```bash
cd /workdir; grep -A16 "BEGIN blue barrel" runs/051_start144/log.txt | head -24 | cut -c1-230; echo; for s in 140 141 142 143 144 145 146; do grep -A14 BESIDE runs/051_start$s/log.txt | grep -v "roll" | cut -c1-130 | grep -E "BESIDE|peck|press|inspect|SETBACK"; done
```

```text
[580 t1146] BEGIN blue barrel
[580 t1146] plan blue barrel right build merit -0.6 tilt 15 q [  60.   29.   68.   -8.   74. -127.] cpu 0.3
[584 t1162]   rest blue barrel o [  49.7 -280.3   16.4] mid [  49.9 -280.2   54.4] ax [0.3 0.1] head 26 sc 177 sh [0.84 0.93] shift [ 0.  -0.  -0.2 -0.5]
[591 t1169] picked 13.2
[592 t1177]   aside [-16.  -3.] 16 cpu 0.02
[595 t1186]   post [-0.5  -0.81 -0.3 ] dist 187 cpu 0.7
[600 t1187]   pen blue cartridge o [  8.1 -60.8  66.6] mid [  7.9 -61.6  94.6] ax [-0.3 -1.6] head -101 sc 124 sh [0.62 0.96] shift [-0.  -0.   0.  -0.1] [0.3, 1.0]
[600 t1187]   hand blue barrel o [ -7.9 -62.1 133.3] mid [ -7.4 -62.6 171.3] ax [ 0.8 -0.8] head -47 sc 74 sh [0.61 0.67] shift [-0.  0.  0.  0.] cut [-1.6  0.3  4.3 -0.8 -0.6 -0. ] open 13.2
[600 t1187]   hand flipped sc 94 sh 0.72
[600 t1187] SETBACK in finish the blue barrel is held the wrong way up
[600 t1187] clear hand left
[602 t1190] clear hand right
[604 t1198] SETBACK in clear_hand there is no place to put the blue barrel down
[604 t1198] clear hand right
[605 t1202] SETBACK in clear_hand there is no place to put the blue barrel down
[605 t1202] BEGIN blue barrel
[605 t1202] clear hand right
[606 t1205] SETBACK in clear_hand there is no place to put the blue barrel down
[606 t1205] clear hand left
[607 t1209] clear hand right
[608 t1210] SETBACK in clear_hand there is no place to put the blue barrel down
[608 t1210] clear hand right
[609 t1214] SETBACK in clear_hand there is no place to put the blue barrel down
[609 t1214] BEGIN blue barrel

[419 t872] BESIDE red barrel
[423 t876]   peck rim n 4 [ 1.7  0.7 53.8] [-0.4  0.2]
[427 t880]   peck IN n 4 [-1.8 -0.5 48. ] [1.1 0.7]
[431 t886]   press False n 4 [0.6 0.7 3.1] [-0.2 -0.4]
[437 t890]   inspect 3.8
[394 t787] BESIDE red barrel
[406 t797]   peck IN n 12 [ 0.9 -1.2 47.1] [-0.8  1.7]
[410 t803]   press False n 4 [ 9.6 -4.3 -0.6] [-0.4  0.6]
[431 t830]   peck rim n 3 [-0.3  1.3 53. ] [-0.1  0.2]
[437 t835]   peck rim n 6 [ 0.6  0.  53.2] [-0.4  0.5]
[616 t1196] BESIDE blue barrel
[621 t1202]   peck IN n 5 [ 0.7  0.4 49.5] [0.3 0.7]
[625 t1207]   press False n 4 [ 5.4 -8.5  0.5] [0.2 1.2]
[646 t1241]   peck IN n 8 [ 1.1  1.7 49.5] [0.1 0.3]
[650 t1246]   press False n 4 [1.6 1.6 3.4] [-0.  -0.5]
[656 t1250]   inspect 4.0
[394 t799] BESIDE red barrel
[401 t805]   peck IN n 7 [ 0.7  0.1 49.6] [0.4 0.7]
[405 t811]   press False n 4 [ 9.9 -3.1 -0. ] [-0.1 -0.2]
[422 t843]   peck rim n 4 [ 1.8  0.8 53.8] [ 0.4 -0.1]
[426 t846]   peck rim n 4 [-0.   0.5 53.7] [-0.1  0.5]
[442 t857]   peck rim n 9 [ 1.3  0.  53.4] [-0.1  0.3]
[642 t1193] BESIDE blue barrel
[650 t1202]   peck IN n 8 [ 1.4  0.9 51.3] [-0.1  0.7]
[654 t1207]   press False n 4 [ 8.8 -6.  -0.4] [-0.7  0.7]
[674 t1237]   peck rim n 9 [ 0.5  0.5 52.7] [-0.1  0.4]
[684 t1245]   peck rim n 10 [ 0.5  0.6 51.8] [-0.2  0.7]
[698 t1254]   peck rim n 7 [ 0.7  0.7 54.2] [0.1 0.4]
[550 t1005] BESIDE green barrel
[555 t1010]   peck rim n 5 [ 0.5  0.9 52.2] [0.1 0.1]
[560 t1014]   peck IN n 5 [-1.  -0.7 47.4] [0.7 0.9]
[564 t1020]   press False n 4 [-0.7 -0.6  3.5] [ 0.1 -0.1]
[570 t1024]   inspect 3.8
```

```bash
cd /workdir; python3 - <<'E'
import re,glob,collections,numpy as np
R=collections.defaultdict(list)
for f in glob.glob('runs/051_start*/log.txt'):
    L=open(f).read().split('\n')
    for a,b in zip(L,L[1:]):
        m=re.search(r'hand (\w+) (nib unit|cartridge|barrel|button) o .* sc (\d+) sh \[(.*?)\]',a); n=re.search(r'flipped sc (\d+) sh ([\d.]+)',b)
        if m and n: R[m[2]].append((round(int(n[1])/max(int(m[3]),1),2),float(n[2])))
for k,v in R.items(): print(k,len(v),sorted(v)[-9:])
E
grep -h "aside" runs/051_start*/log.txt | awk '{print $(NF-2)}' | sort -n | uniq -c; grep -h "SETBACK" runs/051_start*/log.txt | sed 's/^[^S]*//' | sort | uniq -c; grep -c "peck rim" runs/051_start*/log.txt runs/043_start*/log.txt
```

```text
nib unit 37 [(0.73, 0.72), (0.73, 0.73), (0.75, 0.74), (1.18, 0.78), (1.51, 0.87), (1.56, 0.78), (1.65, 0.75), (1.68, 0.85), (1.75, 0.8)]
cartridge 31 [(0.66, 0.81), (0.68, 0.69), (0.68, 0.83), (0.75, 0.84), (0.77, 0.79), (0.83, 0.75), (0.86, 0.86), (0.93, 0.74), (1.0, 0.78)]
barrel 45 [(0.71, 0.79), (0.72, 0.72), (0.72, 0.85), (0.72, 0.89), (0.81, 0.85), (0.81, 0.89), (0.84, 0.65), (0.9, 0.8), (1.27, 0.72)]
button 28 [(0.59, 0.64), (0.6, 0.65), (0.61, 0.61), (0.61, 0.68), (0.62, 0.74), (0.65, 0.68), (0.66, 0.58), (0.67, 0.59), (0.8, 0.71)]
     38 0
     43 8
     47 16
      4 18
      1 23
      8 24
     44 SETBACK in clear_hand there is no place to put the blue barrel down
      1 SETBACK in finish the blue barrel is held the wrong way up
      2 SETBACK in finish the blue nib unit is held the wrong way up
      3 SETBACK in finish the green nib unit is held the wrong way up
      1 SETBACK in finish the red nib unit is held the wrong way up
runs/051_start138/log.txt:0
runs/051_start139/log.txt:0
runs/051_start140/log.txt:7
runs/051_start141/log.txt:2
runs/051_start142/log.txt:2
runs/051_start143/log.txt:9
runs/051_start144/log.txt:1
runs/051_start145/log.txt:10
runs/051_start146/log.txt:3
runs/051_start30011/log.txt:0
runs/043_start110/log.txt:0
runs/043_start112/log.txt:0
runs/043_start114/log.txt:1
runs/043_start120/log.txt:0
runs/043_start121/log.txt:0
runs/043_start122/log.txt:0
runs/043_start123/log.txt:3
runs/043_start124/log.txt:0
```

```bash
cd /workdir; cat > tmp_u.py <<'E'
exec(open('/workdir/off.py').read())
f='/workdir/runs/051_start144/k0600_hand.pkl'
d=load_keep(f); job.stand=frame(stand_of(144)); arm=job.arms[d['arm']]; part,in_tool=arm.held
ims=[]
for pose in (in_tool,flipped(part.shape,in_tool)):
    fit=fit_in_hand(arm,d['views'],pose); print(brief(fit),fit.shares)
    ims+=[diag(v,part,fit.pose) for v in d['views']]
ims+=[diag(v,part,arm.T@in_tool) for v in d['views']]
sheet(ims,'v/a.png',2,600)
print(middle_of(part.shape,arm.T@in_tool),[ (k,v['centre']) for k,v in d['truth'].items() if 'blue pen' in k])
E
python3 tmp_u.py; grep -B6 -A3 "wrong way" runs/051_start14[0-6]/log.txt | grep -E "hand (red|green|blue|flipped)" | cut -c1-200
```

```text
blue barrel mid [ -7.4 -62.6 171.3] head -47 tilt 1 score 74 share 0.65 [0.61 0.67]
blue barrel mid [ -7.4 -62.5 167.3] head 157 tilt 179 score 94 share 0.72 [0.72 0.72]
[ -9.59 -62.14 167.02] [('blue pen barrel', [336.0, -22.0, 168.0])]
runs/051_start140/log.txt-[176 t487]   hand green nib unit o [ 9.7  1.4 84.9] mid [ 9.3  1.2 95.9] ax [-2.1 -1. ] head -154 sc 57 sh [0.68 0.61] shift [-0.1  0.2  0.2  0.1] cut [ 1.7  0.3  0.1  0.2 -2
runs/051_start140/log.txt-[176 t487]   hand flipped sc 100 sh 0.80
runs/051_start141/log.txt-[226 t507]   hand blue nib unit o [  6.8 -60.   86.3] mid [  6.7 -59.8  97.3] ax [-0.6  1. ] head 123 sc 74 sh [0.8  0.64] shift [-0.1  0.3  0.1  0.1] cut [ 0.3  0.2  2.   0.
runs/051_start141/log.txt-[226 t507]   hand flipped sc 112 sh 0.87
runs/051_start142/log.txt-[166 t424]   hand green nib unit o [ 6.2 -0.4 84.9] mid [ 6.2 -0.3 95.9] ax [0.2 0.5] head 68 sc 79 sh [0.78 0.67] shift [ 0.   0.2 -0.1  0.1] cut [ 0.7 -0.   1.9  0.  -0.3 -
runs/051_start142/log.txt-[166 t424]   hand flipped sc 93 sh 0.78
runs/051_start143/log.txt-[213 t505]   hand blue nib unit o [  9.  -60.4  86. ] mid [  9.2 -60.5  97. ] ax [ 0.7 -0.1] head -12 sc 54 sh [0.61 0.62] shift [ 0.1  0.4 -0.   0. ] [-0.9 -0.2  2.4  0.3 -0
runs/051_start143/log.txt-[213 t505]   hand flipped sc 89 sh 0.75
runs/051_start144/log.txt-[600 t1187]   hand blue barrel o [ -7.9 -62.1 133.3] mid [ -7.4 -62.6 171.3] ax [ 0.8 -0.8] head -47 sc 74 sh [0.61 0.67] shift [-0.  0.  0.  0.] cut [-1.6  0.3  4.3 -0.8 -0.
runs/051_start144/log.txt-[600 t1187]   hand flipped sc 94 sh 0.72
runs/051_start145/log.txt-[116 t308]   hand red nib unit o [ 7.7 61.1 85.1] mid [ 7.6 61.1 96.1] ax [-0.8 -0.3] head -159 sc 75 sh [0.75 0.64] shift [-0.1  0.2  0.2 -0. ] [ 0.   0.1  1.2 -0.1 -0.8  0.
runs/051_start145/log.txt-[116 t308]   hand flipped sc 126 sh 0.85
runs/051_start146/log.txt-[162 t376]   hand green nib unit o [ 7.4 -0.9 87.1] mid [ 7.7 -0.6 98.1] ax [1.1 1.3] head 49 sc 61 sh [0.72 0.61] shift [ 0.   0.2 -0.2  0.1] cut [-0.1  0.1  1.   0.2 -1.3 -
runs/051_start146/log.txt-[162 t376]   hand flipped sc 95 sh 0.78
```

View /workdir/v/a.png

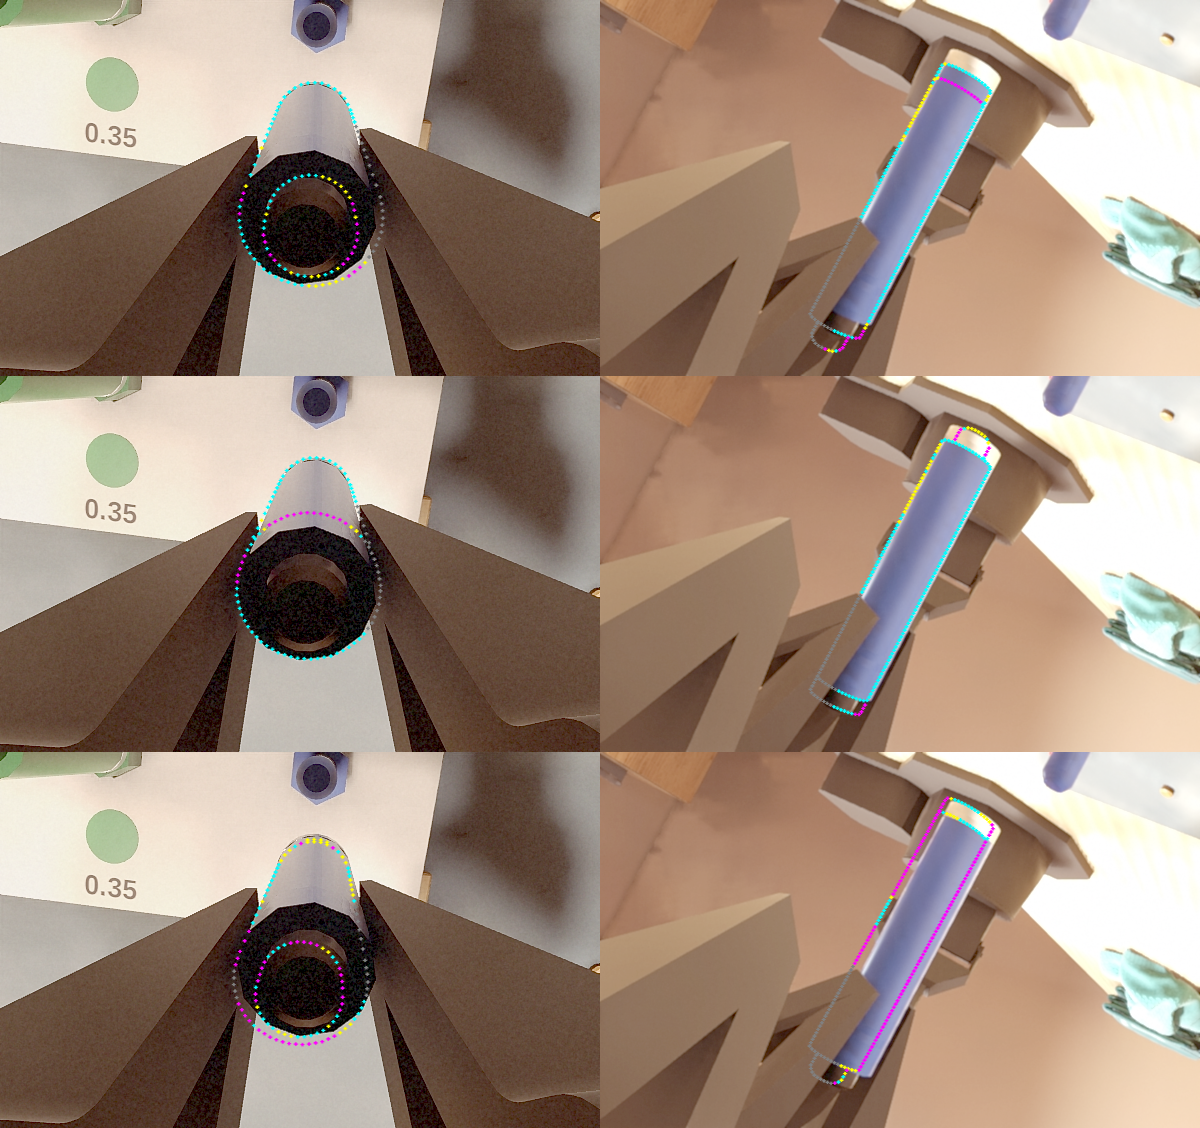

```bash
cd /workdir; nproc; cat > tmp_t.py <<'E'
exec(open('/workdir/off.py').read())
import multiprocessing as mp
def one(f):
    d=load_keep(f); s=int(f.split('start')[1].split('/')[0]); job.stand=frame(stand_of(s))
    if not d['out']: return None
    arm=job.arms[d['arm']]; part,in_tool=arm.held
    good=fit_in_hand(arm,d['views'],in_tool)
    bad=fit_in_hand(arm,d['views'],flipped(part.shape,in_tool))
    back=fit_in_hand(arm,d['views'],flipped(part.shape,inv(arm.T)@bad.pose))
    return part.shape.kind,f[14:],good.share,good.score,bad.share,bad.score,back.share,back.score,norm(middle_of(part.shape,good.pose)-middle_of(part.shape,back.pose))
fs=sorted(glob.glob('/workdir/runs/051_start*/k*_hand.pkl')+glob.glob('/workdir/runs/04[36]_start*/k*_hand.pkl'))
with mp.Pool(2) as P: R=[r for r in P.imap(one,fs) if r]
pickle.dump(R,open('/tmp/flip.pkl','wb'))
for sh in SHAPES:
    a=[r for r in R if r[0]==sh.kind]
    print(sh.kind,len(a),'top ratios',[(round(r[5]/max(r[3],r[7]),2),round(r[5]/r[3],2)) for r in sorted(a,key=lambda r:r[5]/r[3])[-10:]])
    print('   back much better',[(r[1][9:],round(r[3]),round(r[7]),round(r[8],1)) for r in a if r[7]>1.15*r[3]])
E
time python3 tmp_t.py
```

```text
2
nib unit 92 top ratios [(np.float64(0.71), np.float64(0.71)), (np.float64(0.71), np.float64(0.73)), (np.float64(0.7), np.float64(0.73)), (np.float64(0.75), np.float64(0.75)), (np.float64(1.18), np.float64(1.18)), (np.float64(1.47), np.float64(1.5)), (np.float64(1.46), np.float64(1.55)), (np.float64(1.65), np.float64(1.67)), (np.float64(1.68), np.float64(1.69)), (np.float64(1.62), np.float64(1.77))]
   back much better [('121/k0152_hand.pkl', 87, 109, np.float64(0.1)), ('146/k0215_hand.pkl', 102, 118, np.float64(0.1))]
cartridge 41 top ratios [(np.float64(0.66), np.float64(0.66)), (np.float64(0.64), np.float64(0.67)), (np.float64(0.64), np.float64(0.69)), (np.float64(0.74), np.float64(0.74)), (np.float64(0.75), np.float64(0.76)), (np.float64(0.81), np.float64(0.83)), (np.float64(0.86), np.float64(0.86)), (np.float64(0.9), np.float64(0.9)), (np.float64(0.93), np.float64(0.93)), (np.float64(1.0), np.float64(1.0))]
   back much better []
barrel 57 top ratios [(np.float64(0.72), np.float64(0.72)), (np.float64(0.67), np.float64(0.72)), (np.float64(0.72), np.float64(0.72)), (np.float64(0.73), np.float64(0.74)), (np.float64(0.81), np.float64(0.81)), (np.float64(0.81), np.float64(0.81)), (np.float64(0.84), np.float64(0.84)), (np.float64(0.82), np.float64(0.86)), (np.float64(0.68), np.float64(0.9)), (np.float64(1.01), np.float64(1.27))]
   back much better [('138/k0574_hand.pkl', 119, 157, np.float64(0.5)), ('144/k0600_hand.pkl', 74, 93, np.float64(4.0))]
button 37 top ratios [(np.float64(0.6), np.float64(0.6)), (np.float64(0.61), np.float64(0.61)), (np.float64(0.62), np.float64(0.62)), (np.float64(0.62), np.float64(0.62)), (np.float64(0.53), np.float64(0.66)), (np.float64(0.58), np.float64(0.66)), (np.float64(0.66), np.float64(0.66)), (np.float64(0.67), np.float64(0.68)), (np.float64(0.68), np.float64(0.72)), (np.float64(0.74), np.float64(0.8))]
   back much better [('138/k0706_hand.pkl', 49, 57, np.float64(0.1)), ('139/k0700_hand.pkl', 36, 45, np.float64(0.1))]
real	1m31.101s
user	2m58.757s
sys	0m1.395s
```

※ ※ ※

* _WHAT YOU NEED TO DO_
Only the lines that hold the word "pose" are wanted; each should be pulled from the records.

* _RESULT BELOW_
for pose in (in_tool,flipped(part.shape,in_tool)):
    fit=fit_in_hand(arm,d['views'],pose); print(brief(fit),fit.shares)
    ims+=[diag(v,part,fit.pose) for v in d['views']]
    back=fit_in_hand(arm,d['views'],flipped(part.shape,inv(arm.T)@bad.pose))
    return part.shape.kind,f[14:],good.share,good.score,bad.share,bad.score,back.share,back.score,norm(middle_of(part.shape,good.pose)-middle_of(part.shape,back.pose))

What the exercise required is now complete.